Summary

This national report provides an overview of assistance given to clients and their accompanying children by in-scope government-funded specialist homelessness agencies during the 2008–09 financial year. This national report is complemented by state and territory supplementary reports.

The funding to the specialist homelessness agencies covered by this report was provided under the Supported Accommodation Assistance Program (SAAP) from 1 July 2008 to 31 December 2008 and then under the National Affordable Housing Agreement (NAHA) from 1 January 2009 to 30 June 2009. Funding for the National Partnership Agreement on Homelessness (NPAH), which supports the NAHA, did not commence until 1 July 2009. As such, no services funded under NPAH are included in this report.

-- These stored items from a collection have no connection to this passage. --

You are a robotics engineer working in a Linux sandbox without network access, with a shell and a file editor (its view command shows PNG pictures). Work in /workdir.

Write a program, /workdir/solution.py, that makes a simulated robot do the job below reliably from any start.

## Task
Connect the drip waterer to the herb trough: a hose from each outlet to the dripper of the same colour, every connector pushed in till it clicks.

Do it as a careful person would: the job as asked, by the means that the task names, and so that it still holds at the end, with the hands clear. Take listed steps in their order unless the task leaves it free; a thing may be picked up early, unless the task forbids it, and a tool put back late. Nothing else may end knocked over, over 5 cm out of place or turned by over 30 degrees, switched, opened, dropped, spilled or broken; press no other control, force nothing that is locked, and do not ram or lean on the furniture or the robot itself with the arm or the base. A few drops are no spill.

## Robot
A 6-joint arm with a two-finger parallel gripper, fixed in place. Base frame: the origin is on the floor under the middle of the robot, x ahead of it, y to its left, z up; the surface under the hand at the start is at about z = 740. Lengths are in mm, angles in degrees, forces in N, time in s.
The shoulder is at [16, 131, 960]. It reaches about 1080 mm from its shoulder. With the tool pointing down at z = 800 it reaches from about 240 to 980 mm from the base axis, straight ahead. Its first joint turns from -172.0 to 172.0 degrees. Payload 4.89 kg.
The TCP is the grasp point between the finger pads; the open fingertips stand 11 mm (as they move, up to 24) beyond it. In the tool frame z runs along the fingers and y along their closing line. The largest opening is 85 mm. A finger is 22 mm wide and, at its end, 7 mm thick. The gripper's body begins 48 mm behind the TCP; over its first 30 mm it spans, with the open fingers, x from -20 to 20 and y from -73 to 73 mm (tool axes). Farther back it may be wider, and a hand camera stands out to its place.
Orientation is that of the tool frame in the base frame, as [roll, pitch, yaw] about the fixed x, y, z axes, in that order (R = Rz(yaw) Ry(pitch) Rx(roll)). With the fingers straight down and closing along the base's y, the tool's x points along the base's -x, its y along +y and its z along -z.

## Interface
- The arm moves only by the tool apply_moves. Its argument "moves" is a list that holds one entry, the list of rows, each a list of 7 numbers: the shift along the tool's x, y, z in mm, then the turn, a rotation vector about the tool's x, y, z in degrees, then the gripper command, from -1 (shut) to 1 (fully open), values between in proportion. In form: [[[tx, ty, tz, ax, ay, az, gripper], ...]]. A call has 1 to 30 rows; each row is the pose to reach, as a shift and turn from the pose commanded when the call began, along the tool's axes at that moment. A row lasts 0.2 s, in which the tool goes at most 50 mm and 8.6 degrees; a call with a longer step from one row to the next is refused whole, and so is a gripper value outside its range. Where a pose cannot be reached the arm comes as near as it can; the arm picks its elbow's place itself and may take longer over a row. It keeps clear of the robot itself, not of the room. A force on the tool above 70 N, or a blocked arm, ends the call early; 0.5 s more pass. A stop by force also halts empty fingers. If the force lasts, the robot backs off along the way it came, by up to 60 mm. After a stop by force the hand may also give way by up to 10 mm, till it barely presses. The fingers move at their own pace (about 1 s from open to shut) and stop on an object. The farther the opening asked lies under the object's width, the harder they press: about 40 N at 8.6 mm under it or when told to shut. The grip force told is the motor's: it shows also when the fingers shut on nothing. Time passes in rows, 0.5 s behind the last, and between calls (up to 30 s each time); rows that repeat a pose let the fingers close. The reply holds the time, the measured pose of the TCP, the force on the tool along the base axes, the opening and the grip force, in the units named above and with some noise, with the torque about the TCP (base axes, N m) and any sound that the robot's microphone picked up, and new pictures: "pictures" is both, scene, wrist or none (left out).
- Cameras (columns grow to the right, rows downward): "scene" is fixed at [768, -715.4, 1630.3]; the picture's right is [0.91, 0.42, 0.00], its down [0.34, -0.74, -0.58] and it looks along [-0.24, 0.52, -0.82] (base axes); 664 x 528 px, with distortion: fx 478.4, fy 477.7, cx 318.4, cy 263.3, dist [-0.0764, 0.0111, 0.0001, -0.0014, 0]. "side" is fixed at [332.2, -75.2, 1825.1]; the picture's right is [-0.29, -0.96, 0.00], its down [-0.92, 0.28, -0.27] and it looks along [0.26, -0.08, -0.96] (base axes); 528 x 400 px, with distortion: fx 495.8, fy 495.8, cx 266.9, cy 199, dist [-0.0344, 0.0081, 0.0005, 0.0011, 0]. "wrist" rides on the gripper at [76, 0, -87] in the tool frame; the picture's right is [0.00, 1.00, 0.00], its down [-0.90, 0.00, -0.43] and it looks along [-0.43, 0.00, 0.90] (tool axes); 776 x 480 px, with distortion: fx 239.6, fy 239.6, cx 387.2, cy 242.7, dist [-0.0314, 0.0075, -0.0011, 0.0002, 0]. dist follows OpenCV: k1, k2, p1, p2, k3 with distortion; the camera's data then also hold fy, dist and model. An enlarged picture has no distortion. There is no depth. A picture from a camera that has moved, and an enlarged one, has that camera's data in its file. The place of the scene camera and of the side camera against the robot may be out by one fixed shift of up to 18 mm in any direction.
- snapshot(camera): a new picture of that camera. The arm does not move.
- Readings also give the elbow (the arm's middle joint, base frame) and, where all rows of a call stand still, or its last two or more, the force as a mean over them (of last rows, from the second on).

Data for this report are sourced from the SAAP National Data Collection. Readers should recognise that the changed arrangements implemented midway through the 2008–09 reporting year may affect comparisons with previous years (see Chapter 1). The development and implementation of new services under the revised arrangements has been ongoing. It is not possible to quantify the extent to which services changed or new services were added in the first 6 months of operation of the NAHA, although it is known that these were not extensive. That is, the majority of existing services under SAAP continued.

Changes over time

Figure 1 presents the number of support periods and clients over the 13 years of the SAAP National Data Collection. The number of support periods provided that were in scope of the collection decreased from 220,300 in 2007–08 to 212,400 in 2008–09. The number of clients has remained relatively steady over the same period (125,600 to 125,800).

Midway through the 2008–09 financial year, SAAP was discontinued and replaced by the NAHA. This resulted in some changes in the way the jurisdictions administer the agencies. The impact that the changed arrangements had in the first 6 months of operation is not known, but the number of funded agencies and the number of agencies that were required to participate in the collection decreased (funded agencies from 1,562 in 2007–08 to 1,532 in 2008–09 and participating agencies from 1,444 to 1,433). This was a contributing factor in the decrease in the number of support periods in 2008–09.

As a result of the changes, the number of support periods and the estimated number of clients in 2008–09 cannot be directly compared with the number of support periods and clients in 2007–08. This break in the series makes understanding the trends challenging without further analysis.

A future report by the AIHW, planned for July 2010, will present more detailed analysis, providing information on changing trends in the SAAP National Data Collection.

More details on breaks in the time series, including a description of changes to the collection definitions and reporting practices, can be found in Chapter 9.